World War II Veteran And Navajo Code Talker Fleming Begaye Sr. Dies At 97
BY SHANNON VON SANT
Fleming Begaye Sr., one of the last remaining Navajo Code Talkers from World War II, has died at the age of 97.
Begaye died Friday in Chinle, Ariz., according to a statement from the Navajo Nation. The group’s president, Jonathan Nez, called him a “brave and selfless” warrior.
Begaye was born in Red Valley, Ariz., in 1921, according to the Navajo Nation. Years later, at a boarding school called Fort Wingate, he learned that the U.S. military was looking for Navajo speakers, according to The New York Times. He enlisted, and became one of the more than 400 code talkers in the Marines.
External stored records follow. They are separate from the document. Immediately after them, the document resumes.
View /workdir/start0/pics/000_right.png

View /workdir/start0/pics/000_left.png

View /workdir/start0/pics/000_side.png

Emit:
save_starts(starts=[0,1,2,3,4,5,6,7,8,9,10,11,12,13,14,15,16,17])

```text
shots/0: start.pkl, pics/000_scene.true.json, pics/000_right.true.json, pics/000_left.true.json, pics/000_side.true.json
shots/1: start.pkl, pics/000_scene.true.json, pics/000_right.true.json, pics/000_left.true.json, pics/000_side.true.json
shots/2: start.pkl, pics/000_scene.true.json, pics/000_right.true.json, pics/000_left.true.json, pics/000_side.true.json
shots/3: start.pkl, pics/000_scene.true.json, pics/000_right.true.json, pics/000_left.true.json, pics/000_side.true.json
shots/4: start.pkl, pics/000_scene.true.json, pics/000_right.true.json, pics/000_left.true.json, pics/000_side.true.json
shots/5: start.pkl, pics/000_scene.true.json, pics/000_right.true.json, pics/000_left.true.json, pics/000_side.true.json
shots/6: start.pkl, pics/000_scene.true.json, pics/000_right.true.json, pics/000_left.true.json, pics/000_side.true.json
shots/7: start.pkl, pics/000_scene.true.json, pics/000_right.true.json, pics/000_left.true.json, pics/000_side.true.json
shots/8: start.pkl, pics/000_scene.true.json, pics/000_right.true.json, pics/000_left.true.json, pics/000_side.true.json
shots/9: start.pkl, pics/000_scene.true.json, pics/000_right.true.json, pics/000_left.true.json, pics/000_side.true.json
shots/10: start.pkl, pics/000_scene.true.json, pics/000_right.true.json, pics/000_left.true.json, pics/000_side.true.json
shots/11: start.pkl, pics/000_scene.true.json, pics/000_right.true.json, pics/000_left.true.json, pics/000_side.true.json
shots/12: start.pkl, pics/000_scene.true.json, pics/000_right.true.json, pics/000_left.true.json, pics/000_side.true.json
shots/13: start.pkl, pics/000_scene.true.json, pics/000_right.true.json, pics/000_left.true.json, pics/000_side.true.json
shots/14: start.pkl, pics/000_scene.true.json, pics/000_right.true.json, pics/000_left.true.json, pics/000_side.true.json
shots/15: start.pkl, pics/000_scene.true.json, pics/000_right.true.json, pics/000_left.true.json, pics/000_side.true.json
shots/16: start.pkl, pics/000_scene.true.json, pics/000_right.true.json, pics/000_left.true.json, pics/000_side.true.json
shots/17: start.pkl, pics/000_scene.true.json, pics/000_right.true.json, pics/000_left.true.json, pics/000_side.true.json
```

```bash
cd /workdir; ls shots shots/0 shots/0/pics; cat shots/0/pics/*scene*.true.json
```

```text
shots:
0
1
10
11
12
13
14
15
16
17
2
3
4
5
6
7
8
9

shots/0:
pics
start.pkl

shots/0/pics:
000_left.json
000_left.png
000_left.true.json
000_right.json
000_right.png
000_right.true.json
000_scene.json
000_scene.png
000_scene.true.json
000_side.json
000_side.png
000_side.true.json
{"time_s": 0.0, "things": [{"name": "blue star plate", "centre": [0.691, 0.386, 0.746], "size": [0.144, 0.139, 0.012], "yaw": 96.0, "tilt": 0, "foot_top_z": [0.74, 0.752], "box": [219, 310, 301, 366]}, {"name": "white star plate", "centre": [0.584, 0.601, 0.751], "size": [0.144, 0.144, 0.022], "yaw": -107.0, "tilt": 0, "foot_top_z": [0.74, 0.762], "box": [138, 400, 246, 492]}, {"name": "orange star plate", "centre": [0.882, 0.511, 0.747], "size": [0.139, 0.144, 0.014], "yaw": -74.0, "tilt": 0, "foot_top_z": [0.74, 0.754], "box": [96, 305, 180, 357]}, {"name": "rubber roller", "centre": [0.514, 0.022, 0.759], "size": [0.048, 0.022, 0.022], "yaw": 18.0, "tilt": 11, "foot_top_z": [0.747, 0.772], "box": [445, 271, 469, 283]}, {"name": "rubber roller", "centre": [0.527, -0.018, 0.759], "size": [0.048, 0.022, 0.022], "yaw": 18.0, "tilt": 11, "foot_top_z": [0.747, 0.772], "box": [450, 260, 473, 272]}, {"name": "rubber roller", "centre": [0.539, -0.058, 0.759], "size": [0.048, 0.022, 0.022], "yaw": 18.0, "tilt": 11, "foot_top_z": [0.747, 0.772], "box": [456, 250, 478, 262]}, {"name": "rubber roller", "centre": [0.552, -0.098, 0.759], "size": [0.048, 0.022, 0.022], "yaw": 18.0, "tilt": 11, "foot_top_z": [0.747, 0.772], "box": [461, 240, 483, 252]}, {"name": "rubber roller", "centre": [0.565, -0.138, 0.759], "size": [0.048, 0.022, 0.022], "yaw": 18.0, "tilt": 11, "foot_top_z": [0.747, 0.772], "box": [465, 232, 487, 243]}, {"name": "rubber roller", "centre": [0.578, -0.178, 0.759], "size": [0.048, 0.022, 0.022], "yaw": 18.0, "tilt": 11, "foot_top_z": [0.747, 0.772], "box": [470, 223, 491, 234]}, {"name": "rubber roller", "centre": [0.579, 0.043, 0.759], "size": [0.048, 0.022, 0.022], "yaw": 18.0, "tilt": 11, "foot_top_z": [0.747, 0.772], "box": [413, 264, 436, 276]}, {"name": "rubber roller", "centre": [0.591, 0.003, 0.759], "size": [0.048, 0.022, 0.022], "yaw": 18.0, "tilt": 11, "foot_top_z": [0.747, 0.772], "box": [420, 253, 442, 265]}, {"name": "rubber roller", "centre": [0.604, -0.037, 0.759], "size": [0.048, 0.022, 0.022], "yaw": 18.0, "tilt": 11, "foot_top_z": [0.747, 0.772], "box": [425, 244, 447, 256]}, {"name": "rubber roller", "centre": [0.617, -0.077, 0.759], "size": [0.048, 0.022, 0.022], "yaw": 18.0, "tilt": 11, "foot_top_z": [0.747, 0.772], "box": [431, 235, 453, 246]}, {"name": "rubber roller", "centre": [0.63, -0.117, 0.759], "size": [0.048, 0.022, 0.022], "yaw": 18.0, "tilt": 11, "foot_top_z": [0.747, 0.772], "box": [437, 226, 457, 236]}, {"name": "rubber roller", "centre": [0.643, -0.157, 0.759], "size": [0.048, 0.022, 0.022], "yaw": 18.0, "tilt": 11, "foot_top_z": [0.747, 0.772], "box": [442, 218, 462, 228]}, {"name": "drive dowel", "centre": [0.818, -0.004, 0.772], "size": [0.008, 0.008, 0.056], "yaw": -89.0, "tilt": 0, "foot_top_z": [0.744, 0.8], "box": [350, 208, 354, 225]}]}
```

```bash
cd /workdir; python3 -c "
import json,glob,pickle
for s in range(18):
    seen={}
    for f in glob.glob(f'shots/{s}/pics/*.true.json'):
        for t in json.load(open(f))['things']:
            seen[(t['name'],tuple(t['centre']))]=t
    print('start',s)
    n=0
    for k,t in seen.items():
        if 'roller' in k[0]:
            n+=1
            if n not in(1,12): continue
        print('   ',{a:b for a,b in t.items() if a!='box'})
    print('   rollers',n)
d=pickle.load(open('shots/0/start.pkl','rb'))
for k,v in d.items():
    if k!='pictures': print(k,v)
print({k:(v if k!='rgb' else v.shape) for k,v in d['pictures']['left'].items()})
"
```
During the war, the code talkers helped the U.S. communicate securely during battles using a code based on the Navajo language. The code was made up of more than 600 words, sometimes using Navajo words for animals to substitute for names of military vehicles. The code was used in every major Marine operation in the Pacific theater, and could never be broken by the Japanese.
Begaye served as a code talker from 1943 to 1945, according to the Navajo Nation, and fought in the Battle of Tarawa and the Batter of Tinian. He would later go on to spend a year in a naval hospital for injuries and wounds he received during his service, according to the Navajo Nation.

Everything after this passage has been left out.